14. Erkennung von Sequenzvariation: FastQC kann auch die Variation innerhalb einer Sequenz untersuchen, um z.B. zu sehen, ob es eine übermäßige Anzahl von Varianten eines bestimmten Nukleotids gibt.
15. Erkennung von Sequenzklonen: FastQC kann auch identifizieren, ob bestimmte Sequenzen identisch oder nur sehr ähnlich sind.
16. Erkennung von Sequenzabhängigkeiten: FastQC kann auch die Abhängigkeiten zwischen Sequenzen analysieren, um z.B. zu sehen, ob bestimmte Sequenzen häufiger zusammen auftreten als andere.
17. Erkennung von Sequenzfehlern: FastQC kann auch Sequenzfehler erkennen, die durch Sequenzierungsartefakte oder durch andere Faktoren verursacht werden.

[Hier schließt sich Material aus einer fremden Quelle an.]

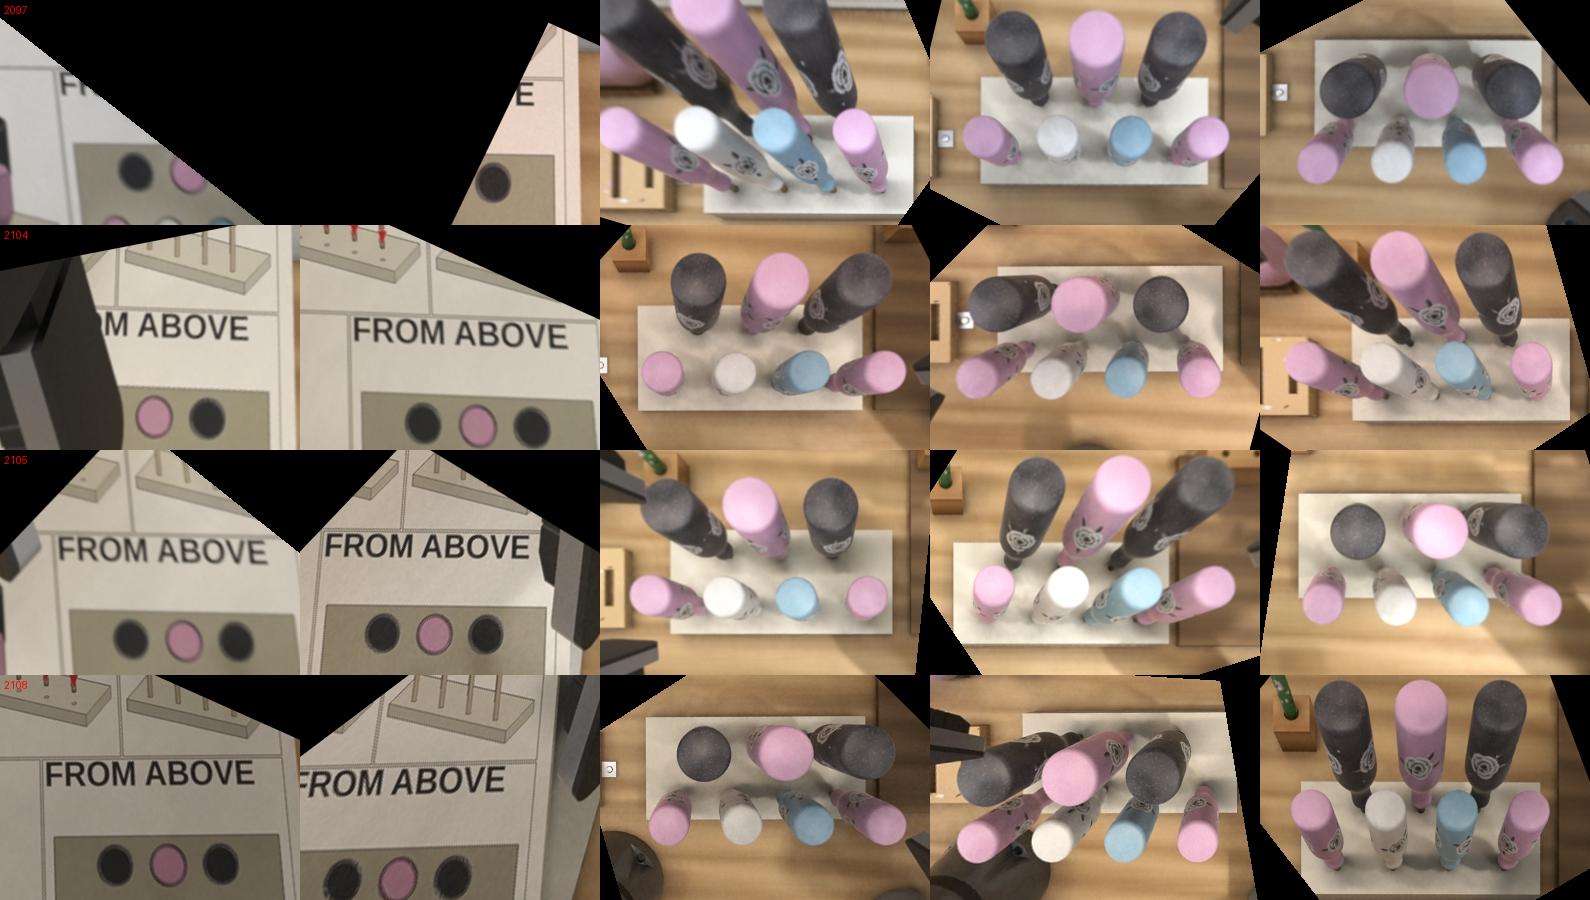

Insgesamt bietet FastQC ein breites Spektrum an Funktionen, die das Verständnis der Qualität und Zusammensetzung von sequenzierten Daten erleichtern. FastQC ist ein sehr nützliches Werkzeug, um die Qualität eines Datensatzes zu überprüfen und Qualitätsprobleme aufzudecken, die den Nachweis von Biomarkern oder anderen wichtigen biologischen Informationen beeinträchtigen können. Es ist ein leistungsstarkes Werkzeug für die Qualitätskontrolle der High-Throughput-Sequenzierung und bietet eine umfassende Einschätzung der Qualität der Daten.
FastQC ist ein benutzerfreundliches Tool, das Ihnen hilft, die Qualität Ihrer NGS-Daten zu bewerten und zu überwachen.